After 18 months of research, it concluded that prostitution costs the French economy approximately €1.6bn. This figure includes direct medical costs (e.g. costs of hospitalisation, direct non-medical costs (police, judiciary); costs of direct social consequences (housing, social support, prevention, etc.); costs of indirect social consequences (homicides, suicides, placing of children, etc); human costs for those in the sex trade (physical violence, psychological violence, sexual violence, etc) and finally, the costs linked to tax evasion on prostitution earnings.

While the heaviest cost of prostitution is carried by the people who sell sex, the burden of the sex trade is something that touches us all. Prostitution has a profoundly negative impact on our society. It’s time we stopped treating it as an abstract debate. 

Case Study:

In 2004, Leeds county council set up a controversial ‘managed approach’ in the Holbeck area of the city, which suspended all cautions and arrests for loitering, soliciting or kerb crawling within a designated area away from residential streets between 7pm and 7am. 

However, hundreds of people in Holbeck have complained and protested about the impact this policy has had on their community.
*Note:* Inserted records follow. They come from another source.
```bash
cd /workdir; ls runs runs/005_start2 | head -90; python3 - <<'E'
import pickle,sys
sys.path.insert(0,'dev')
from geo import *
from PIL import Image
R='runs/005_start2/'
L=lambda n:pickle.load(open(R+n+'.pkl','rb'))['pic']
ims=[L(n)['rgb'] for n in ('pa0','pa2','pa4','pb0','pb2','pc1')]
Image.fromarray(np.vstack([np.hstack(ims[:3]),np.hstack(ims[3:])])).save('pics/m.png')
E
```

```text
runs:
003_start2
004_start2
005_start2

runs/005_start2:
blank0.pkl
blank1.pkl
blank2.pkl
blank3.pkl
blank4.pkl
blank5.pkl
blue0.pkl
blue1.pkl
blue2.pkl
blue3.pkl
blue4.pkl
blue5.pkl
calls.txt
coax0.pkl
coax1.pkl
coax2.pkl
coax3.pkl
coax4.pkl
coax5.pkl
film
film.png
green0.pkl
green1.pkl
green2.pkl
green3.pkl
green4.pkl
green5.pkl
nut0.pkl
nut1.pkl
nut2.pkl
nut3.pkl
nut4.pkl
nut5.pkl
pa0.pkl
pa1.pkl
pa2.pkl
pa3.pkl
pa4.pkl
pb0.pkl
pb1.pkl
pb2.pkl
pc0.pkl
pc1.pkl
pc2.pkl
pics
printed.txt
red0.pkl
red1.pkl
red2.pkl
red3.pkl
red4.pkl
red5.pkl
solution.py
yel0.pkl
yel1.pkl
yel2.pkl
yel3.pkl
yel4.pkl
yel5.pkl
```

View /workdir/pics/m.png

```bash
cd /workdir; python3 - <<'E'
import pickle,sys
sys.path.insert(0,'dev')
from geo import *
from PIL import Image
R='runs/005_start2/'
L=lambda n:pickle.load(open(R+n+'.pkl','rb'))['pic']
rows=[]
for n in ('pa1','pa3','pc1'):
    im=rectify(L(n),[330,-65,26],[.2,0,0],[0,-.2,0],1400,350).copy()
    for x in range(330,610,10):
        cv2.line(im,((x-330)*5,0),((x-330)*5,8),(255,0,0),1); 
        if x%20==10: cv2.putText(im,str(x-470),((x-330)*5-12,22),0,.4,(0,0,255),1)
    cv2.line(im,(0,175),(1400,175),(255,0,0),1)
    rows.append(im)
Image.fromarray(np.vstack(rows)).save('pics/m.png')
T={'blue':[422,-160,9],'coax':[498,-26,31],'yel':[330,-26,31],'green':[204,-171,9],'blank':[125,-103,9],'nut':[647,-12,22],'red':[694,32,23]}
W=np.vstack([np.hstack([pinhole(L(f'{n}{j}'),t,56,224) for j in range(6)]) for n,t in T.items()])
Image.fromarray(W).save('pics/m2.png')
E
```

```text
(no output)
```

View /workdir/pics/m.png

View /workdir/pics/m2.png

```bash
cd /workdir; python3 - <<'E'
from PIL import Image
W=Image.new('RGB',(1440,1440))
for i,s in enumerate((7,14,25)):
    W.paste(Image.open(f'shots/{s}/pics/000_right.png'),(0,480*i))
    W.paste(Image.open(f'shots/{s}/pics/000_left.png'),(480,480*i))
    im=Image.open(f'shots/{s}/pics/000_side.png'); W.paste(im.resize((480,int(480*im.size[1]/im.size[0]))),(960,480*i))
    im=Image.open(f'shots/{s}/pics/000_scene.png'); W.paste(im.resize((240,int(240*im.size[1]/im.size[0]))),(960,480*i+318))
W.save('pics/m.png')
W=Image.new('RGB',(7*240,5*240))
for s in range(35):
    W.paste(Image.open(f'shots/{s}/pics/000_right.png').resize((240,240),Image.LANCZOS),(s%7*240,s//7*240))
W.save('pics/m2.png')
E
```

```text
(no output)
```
They say that the rules are rarely followed, and police enforcement is lax.

A local paper reports: ‘‘Some people in Holbeck say they are forced to lock themselves inside their own homes because they feel unsafe, while those who do venture out witness sex acts being performed in broad daylight in front of families.”

A schoolgirl told the BBC that she was propositioned by a man who asked if she was “open for business”: “I was 13 and was wearing my school uniform walking to school. I barely got down the street and I was approached by a man asking if I was a prostitute. I’ve been asked by sex workers if I was one of them as well [while] walking back from school on a different occasion. It will happen to other children probably just as it happened to me and as long as the zone is there it will carry on happening.”

Another girl described how she had been followed and grabbed by a man. She said: “I was really scared because I was by myself and it was dark. He was just saying ‘I like you’ and I was walking faster and he started walking faster.”